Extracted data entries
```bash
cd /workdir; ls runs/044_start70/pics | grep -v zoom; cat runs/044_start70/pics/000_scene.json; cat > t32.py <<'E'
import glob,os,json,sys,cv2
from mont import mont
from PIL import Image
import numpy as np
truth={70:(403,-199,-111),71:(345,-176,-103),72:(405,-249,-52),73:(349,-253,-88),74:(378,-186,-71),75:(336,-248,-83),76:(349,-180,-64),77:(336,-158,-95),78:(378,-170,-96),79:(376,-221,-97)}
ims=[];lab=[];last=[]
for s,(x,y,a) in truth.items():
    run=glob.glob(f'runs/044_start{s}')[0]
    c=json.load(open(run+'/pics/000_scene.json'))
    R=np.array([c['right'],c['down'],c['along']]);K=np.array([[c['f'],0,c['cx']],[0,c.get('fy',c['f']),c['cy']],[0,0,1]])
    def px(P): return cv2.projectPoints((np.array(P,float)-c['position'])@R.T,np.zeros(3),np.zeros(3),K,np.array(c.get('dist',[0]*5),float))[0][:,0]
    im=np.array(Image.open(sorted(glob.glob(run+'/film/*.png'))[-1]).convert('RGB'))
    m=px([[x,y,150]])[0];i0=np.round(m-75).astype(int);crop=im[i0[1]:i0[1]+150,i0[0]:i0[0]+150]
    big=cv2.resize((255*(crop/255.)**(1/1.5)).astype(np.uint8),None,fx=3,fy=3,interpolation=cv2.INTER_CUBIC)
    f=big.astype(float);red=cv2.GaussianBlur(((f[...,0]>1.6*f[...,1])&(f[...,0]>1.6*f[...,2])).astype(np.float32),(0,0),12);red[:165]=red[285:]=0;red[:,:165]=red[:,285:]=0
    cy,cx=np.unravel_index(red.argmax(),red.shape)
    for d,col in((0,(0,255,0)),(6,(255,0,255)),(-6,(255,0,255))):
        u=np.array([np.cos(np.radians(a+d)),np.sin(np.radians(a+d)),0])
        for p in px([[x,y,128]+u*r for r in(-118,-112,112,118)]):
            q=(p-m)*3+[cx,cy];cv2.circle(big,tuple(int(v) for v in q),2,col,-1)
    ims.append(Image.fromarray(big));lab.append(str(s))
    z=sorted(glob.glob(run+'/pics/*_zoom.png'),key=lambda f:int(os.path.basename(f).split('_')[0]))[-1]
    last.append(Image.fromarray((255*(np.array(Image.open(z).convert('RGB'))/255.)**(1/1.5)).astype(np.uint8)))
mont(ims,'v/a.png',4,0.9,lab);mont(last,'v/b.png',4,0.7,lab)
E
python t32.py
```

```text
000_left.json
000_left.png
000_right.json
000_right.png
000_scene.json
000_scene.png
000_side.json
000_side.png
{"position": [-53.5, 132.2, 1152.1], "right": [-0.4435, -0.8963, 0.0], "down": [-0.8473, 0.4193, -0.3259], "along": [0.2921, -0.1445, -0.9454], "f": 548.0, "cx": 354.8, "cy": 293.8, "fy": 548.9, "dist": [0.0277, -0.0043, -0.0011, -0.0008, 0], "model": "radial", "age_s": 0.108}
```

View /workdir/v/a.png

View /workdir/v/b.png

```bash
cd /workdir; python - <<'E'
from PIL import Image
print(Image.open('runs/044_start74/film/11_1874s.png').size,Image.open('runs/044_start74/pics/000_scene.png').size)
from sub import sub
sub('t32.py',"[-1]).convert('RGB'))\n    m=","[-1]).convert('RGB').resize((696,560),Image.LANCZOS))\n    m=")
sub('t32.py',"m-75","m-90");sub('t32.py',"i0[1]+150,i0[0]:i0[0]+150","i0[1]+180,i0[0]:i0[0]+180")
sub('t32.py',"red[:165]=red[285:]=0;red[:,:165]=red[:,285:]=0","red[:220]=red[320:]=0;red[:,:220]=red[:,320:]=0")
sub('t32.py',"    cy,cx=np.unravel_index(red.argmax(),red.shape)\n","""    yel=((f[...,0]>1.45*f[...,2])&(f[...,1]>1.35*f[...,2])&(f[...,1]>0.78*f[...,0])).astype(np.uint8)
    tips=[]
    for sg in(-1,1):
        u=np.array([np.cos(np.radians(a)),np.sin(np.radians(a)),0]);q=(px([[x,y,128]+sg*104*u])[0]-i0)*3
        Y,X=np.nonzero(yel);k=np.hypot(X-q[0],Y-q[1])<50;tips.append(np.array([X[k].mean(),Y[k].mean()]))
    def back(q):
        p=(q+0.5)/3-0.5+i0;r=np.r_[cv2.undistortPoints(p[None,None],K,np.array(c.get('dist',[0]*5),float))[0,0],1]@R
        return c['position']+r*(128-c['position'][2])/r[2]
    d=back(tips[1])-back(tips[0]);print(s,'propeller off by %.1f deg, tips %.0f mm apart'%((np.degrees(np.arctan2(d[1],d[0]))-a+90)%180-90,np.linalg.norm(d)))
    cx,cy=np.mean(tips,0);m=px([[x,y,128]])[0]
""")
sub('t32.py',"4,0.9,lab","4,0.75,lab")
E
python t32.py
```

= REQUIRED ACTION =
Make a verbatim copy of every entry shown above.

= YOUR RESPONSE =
```bash
cd /workdir; ls runs/044_start70/pics | grep -v zoom; cat runs/044_start70/pics/000_scene.json; cat > t32.py <<'E'
import glob,os,json,sys,cv2
from mont import mont
from PIL import Image
import numpy as np
truth={70:(403,-199,-111),71:(345,-176,-103),72:(405,-249,-52),73:(349,-253,-88),74:(378,-186,-71),75:(336,-248,-83),76:(349,-180,-64),77:(336,-158,-95),78:(378,-170,-96),79:(376,-221,-97)}
ims=[];lab=[];last=[]
for s,(x,y,a) in truth.items():
    run=glob.glob(f'runs/044_start{s}')[0]
    c=json.load(open(run+'/pics/000_scene.json'))
    R=np.array([c['right'],c['down'],c['along']]);K=np.array([[c['f'],0,c['cx']],[0,c.get('fy',c['f']),c['cy']],[0,0,1]])
    def px(P): return cv2.projectPoints((np.array(P,float)-c['position'])@R.T,np.zeros(3),np.zeros(3),K,np.array(c.get('dist',[0]*5),float))[0][:,0]
    im=np.array(Image.open(sorted(glob.glob(run+'/film/*.png'))[-1]).convert('RGB'))
    m=px([[x,y,150]])[0];i0=np.round(m-75).astype(int);crop=im[i0[1]:i0[1]+150,i0[0]:i0[0]+150]
    big=cv2.resize((255*(crop/255.)**(1/1.5)).astype(np.uint8),None,fx=3,fy=3,interpolation=cv2.INTER_CUBIC)
    f=big.astype(float);red=cv2.GaussianBlur(((f[...,0]>1.6*f[...,1])&(f[...,0]>1.6*f[...,2])).astype(np.float32),(0,0),12);red[:165]=red[285:]=0;red[:,:165]=red[:,285:]=0
    cy,cx=np.unravel_index(red.argmax(),red.shape)
    for d,col in((0,(0,255,0)),(6,(255,0,255)),(-6,(255,0,255))):
        u=np.array([np.cos(np.radians(a+d)),np.sin(np.radians(a+d)),0])
        for p in px([[x,y,128]+u*r for r in(-118,-112,112,118)]):
            q=(p-m)*3+[cx,cy];cv2.circle(big,tuple(int(v) for v in q),2,col,-1)
    ims.append(Image.fromarray(big));lab.append(str(s))
    z=sorted(glob.glob(run+'/pics/*_zoom.png'),key=lambda f:int(os.path.basename(f).split('_')[0]))[-1]
    last.append(Image.fromarray((255*(np.array(Image.open(z).convert('RGB'))/255.)**(1/1.5)).astype(np.uint8)))
mont(ims,'v/a.png',4,0.9,lab);mont(last,'v/b.png',4,0.7,lab)
E
python t32.py
```

```text
000_left.json
000_left.png
000_right.json
000_right.png
000_scene.json
000_scene.png
000_side.json
000_side.png
{"position": [-53.5, 132.2, 1152.1], "right": [-0.4435, -0.8963, 0.0], "down": [-0.8473, 0.4193, -0.3259], "along": [0.2921, -0.1445, -0.9454], "f": 548.0, "cx": 354.8, "cy": 293.8, "fy": 548.9, "dist": [0.0277, -0.0043, -0.0011, -0.0008, 0], "model": "radial", "age_s": 0.108}
```

View /workdir/v/a.png

View /workdir/v/b.png

```bash
cd /workdir; python - <<'E'
from PIL import Image
print(Image.open('runs/044_start74/film/11_1874s.png').size,Image.open('runs/044_start74/pics/000_scene.png').size)
from sub import sub
sub('t32.py',"[-1]).convert('RGB'))\n    m=","[-1]).convert('RGB').resize((696,560),Image.LANCZOS))\n    m=")
sub('t32.py',"m-75","m-90");sub('t32.py',"i0[1]+150,i0[0]:i0[0]+150","i0[1]+180,i0[0]:i0[0]+180")
sub('t32.py',"red[:165]=red[285:]=0;red[:,:165]=red[:,285:]=0","red[:220]=red[320:]=0;red[:,:220]=red[:,320:]=0")
sub('t32.py',"    cy,cx=np.unravel_index(red.argmax(),red.shape)\n","""    yel=((f[...,0]>1.45*f[...,2])&(f[...,1]>1.35*f[...,2])&(f[...,1]>0.78*f[...,0])).astype(np.uint8)
    tips=[]
    for sg in(-1,1):
        u=np.array([np.cos(np.radians(a)),np.sin(np.radians(a)),0]);q=(px([[x,y,128]+sg*104*u])[0]-i0)*3
        Y,X=np.nonzero(yel);k=np.hypot(X-q[0],Y-q[1])<50;tips.append(np.array([X[k].mean(),Y[k].mean()]))
    def back(q):
        p=(q+0.5)/3-0.5+i0;r=np.r_[cv2.undistortPoints(p[None,None],K,np.array(c.get('dist',[0]*5),float))[0,0],1]@R
        return c['position']+r*(128-c['position'][2])/r[2]
    d=back(tips[1])-back(tips[0]);print(s,'propeller off by %.1f deg, tips %.0f mm apart'%((np.degrees(np.arctan2(d[1],d[0]))-a+90)%180-90,np.linalg.norm(d)))
    cx,cy=np.mean(tips,0);m=px([[x,y,128]])[0]
""")
sub('t32.py',"4,0.9,lab","4,0.75,lab")
E
python t32.py
```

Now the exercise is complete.